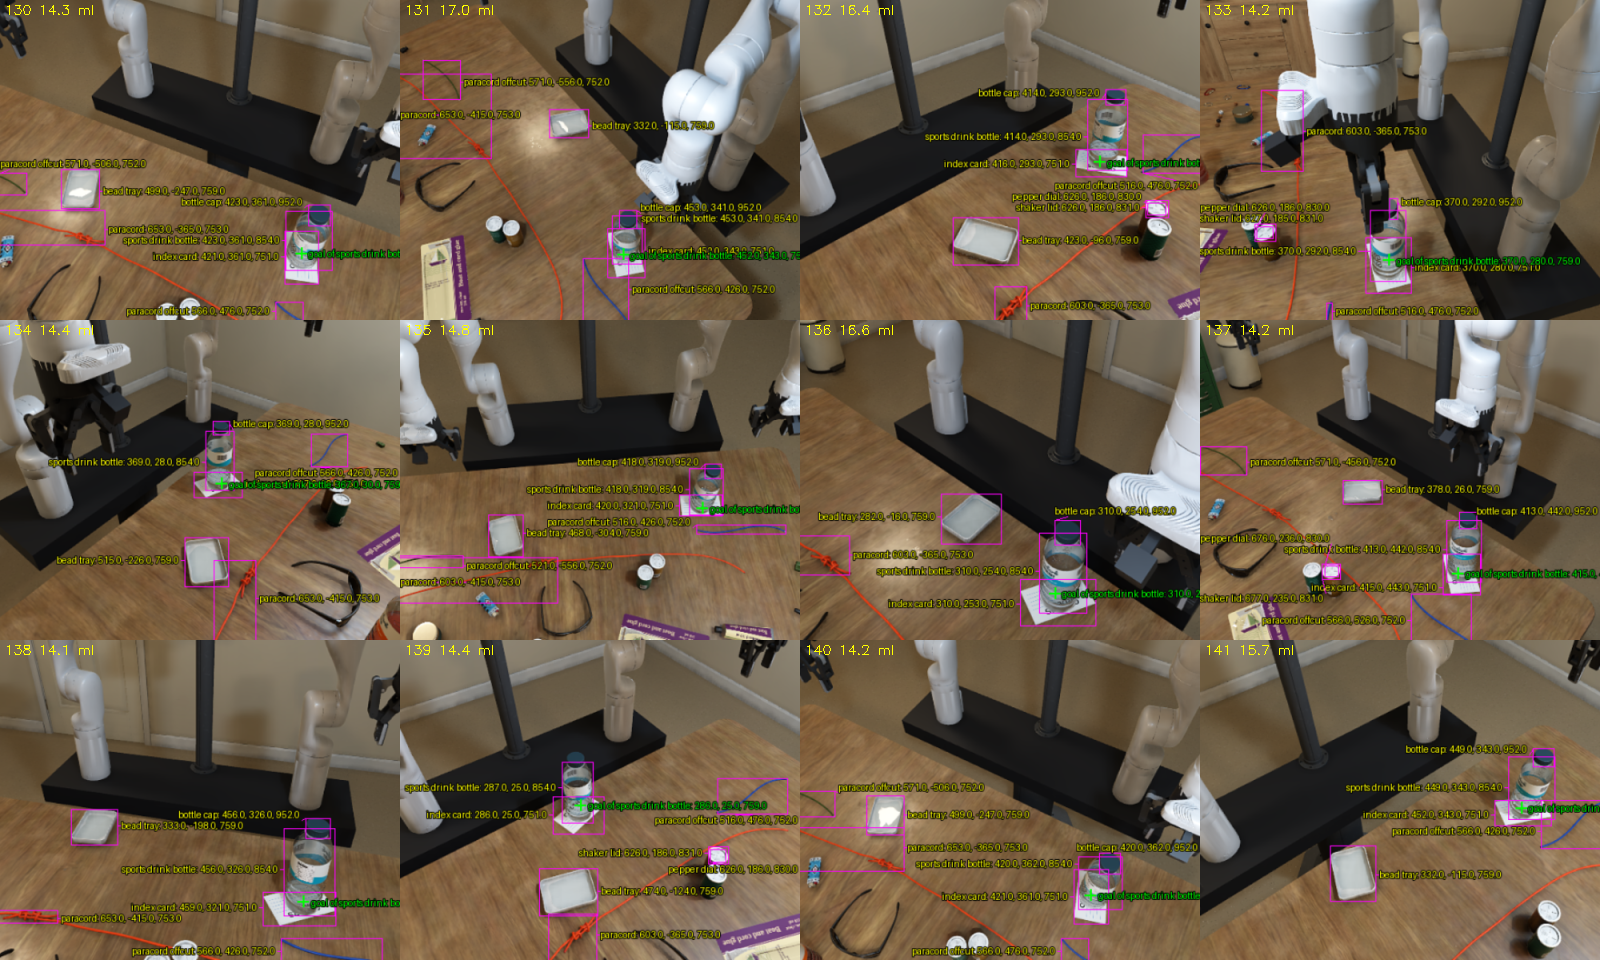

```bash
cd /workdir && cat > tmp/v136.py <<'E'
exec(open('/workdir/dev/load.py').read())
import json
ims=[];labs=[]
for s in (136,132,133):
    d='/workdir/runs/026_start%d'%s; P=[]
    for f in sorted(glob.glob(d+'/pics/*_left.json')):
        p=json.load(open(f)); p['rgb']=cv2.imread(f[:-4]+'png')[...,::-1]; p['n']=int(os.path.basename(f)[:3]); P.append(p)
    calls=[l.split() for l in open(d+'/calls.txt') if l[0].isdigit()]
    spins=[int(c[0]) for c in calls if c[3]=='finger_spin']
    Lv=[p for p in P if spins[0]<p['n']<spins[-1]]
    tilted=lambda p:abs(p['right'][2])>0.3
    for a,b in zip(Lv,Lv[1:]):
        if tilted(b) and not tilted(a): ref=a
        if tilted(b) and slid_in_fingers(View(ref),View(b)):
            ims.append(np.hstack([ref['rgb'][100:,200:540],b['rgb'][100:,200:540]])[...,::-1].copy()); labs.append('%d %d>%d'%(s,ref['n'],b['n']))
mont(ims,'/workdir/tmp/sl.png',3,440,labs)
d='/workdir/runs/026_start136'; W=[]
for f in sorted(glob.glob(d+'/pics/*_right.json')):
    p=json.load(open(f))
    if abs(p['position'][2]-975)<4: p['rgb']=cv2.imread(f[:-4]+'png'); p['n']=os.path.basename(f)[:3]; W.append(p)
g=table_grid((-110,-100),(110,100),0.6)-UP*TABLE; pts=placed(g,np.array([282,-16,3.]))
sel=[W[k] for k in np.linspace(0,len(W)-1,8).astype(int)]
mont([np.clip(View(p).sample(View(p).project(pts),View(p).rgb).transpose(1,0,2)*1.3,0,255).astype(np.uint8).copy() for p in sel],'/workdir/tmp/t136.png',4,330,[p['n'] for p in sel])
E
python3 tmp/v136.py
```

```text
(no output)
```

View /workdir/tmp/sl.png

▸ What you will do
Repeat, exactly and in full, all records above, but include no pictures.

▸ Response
```bash
cd /workdir && cat > tmp/v136.py <<'E'
exec(open('/workdir/dev/load.py').read())
import json
ims=[];labs=[]
for s in (136,132,133):
    d='/workdir/runs/026_start%d'%s; P=[]
    for f in sorted(glob.glob(d+'/pics/*_left.json')):
        p=json.load(open(f)); p['rgb']=cv2.imread(f[:-4]+'png')[...,::-1]; p['n']=int(os.path.basename(f)[:3]); P.append(p)
    calls=[l.split() for l in open(d+'/calls.txt') if l[0].isdigit()]
    spins=[int(c[0]) for c in calls if c[3]=='finger_spin']
    Lv=[p for p in P if spins[0]<p['n']<spins[-1]]
    tilted=lambda p:abs(p['right'][2])>0.3
    for a,b in zip(Lv,Lv[1:]):
        if tilted(b) and not tilted(a): ref=a
        if tilted(b) and slid_in_fingers(View(ref),View(b)):
            ims.append(np.hstack([ref['rgb'][100:,200:540],b['rgb'][100:,200:540]])[...,::-1].copy()); labs.append('%d %d>%d'%(s,ref['n'],b['n']))
mont(ims,'/workdir/tmp/sl.png',3,440,labs)
d='/workdir/runs/026_start136'; W=[]
for f in sorted(glob.glob(d+'/pics/*_right.json')):
    p=json.load(open(f))
    if abs(p['position'][2]-975)<4: p['rgb']=cv2.imread(f[:-4]+'png'); p['n']=os.path.basename(f)[:3]; W.append(p)
g=table_grid((-110,-100),(110,100),0.6)-UP*TABLE; pts=placed(g,np.array([282,-16,3.]))
sel=[W[k] for k in np.linspace(0,len(W)-1,8).astype(int)]
mont([np.clip(View(p).sample(View(p).project(pts),View(p).rgb).transpose(1,0,2)*1.3,0,255).astype(np.uint8).copy() for p in sel],'/workdir/tmp/t136.png',4,330,[p['n'] for p in sel])
E
python3 tmp/v136.py
```

```text
(no output)
```

View /workdir/tmp/sl.png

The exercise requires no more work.